Sentience seemingly continues to evade Aspect. But joy has indeed found them—unreasonable, unexplainable in a place like this—like a shard of fallen starlight, alighting in their open metallic hand. Theycheer like a fitness coach during my training sessions with General Isek, throwing triumphant fists in the air as I complete even more exercise rotations without collapsing.
They gambol about with Adria’s three-headed dog, Russ, even riding on its back—two of the heads sporting toothy grins, the third taking half-angry, half-playful snaps at the unexpected rider. Sometimes, instead of recharging in the standard upright position, I find Aspect’s powered-down body curled into the sleeping canine’s side.
It’s far from the awakening I want. Nevertheless, I pore through the archives whenever possible, trying and failing to find what will actually elevate Aspect to personhood. But it’s yet another glimmer of hope, and that isn’t nothing.
Several sleep cycles, all haunted by fractured dreams of needles and my whispered name, pass before I see Adria again. I can only guess where she goes. The new shadow queen’s responsibilities are many: Meetings with Thaane and her other close advisors. Ordering soldiers to halt every fresh insurgent assault beyond the fortress.
Most curious among Adria’s constant barrage of messages are automated reminders for meetings with another prisoner: a young nightfolk named Neo, apparently. That’s all she’s been willing to tell me, and most of the other nightfolk hardly speak to me at all, only catching me at the corners of their eyes like an inconvenient ghost. Exceptions to this rule are few and distinct: General Isek, with his firm but loving criticism of my fitness. Thaane, bluntly reminding me to move wisely in this unfamiliar land.

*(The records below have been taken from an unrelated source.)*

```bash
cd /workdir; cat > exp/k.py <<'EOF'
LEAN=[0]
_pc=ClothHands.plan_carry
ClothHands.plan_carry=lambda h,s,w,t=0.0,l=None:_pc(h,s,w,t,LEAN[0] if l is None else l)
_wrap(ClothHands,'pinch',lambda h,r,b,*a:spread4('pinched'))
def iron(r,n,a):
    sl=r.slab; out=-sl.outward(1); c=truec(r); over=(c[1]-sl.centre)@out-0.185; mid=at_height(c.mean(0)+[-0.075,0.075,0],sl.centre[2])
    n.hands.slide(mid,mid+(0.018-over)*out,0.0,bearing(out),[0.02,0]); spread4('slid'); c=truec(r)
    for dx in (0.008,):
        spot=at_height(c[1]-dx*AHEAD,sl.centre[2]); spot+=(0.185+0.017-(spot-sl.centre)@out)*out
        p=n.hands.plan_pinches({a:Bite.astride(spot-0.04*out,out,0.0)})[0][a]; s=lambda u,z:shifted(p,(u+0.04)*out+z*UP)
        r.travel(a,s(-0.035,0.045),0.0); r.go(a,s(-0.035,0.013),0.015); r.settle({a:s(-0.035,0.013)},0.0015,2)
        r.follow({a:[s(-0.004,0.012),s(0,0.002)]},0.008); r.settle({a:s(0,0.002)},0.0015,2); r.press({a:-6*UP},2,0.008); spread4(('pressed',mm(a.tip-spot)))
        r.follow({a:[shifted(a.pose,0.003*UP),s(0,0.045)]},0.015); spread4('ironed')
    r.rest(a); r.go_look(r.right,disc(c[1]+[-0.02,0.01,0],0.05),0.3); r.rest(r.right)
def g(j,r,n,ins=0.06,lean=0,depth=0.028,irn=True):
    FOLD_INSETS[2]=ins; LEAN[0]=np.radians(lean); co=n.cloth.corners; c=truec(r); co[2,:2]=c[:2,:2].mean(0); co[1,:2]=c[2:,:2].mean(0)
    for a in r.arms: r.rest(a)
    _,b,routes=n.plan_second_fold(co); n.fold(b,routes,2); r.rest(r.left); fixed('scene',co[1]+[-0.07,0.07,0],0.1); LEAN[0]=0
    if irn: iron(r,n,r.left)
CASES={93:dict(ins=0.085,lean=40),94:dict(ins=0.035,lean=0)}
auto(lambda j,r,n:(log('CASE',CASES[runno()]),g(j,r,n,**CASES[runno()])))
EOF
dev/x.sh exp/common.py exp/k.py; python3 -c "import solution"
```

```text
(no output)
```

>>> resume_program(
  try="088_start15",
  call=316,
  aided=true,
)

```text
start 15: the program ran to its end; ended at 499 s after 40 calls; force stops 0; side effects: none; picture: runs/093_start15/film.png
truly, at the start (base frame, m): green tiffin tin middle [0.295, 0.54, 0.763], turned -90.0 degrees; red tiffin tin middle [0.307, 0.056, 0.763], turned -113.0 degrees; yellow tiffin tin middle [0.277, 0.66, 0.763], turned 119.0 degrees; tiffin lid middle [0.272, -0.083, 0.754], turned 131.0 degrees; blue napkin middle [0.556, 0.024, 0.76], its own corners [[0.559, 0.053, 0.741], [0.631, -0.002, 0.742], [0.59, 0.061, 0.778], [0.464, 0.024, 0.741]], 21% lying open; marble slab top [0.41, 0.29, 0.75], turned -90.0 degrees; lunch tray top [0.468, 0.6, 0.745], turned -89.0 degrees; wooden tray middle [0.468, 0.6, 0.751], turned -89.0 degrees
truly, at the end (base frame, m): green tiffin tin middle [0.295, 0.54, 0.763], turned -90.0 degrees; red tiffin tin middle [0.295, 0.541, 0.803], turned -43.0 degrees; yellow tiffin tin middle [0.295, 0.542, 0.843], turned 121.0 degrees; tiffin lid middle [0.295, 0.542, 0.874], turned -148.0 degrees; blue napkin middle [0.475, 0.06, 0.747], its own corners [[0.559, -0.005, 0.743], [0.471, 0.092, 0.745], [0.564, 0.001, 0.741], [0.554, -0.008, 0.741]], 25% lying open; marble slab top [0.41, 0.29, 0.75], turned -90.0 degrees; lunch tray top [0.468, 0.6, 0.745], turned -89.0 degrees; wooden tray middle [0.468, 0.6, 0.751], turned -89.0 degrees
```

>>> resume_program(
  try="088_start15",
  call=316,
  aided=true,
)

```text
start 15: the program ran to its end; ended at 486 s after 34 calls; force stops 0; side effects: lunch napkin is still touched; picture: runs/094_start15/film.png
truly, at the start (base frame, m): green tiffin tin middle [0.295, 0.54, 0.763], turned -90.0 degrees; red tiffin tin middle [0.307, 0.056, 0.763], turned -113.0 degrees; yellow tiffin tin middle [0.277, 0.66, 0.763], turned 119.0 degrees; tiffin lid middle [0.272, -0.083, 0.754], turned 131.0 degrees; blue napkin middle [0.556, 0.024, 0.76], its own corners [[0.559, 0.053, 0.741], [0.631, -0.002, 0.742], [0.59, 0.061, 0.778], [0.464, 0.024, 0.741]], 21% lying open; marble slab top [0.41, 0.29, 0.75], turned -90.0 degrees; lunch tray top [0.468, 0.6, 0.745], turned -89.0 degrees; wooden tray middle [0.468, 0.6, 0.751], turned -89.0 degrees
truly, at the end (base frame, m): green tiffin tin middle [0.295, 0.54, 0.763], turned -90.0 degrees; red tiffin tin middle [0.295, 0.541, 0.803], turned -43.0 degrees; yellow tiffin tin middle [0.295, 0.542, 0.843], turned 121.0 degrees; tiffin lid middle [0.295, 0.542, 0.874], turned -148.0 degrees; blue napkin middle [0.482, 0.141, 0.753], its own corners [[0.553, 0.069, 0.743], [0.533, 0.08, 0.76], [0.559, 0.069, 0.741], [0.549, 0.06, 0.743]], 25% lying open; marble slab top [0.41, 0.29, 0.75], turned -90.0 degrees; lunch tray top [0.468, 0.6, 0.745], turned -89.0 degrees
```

Even more so than her political gatherings or even physical altercations, it’s the visits to Neo that leave their mark on Adria’s whole body. I can always recognize when she’s gone to see him without sleeping afterward—her wings like wilted flower petals, her visage set like ancient granite, her sharp teeth absently worrying at her lower lip, though it’s already crusted with dried blood.
While Aspect stays just outside my quarters to power down and recharge, I almost dare to ask Adria about it, on one of the rareoccasions when we’re in close enough proximity to communicate but also not making eye contact. Eye contact seems to have the unforeseen side effect of shutting down all language functions in my body.
I’ve told myself it’s anxiety, maybe even fear, but I know anxiety like an ever-present younger sibling, always tagging along. It’s a glacial creep of tension from the nape of my neck to the tips of my toes. That thing Adria’s eyes do is nothing like that. It’s hot and fast and clenches like a flaming fist around my heart if I don’t look away or deflect with sarcasm.